Ary Waldir Ramos Díaz - publicado em 14/11/14

Entrevista com o cardeal Mauro Piacenza, penitenciário maior do Vaticano

Cerca de 200 confessores participaram de um congresso realizado nos dias 12 e 13 de novembro de 2014 no Vaticano, organizado pela Penitenciaria Apostólica, sobre o sigilo da confissão e a privacidade pastoral. Nesta ocasião, a Aleteia entrevistou o cardeal Mauro Piacenza, penitenciário maior do Vaticano.

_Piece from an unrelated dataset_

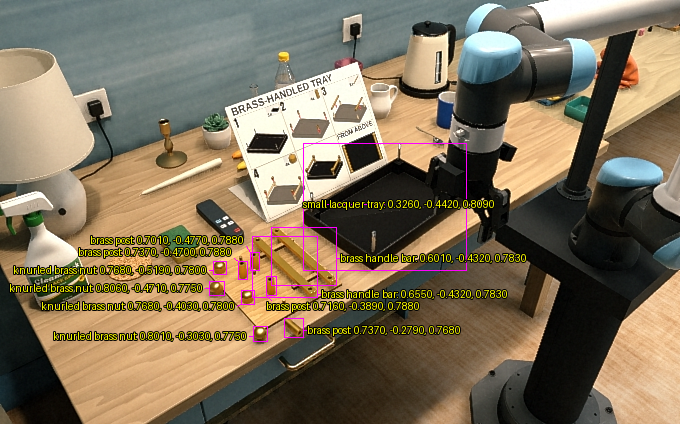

O cardeal Piacenza confirma que estes temas são atuais em uma sociedade midiática e diante da necessidade de proteger a privacidade das pessoas que se aproximam da Igreja – a privacidade como “gesto delicado para proteger as almas” diante da moda de saber tudo sobre todos via online.

A privacidade como valor

Neste contexto, o prelado adverte sobre uma “excessiva exposição midiática” que ameaça as pessoas e seus valores, e afirma que na Igreja “a privacidade é importante”.

“A pessoa deve ter um âmbito ou um lugar onde possa ser ela mesma, e não o que se espera que ela seja.” Por isso, “são grandes os efeitos que queremos proteger com a privacidade e a confidencialidade, para preservar a fama, a reputação e os direitos do indivíduo e dos grupos”, constata.

A tarefa fundamental do sacerdote é defender e preservar a intimidade da pessoa como espaço vital para proteger sua personalidade, além dos seus sentimentos”, explica.

E indica que, no caso específico do pároco, por exemplo, “ele presta um serviço de assistência material e espiritual” e é obrigado a defender a intimidade das pessoas que visitam a paróquia ou igreja.

Neste sentido, o cardeal destaca que “a finalidade do sigilo, tanto sacramental como extrassacramental, é defender a intimidade da pessoa, proteger a presença de Deus dentro de cada um”.

E cita Santo Agostinho para defender o alto valor da intimidade: “Deus é superior summo meo et interior intimo meo (Deus está acima do mais alto que há em mim) e está no mais profundo da minha intimidade”.

E adverte que, para a Igreja, quem viola a intimidade da pessoa comete um ato de injustiça que, além de tudo, contradiz a religiosidade. Neste sentido, confirma que o congresso dos padres confessores responde a esta necessidade de diálogo com o mundo atual.

O sigilo da confissão

– Existem exceções ao sigilo da confissão?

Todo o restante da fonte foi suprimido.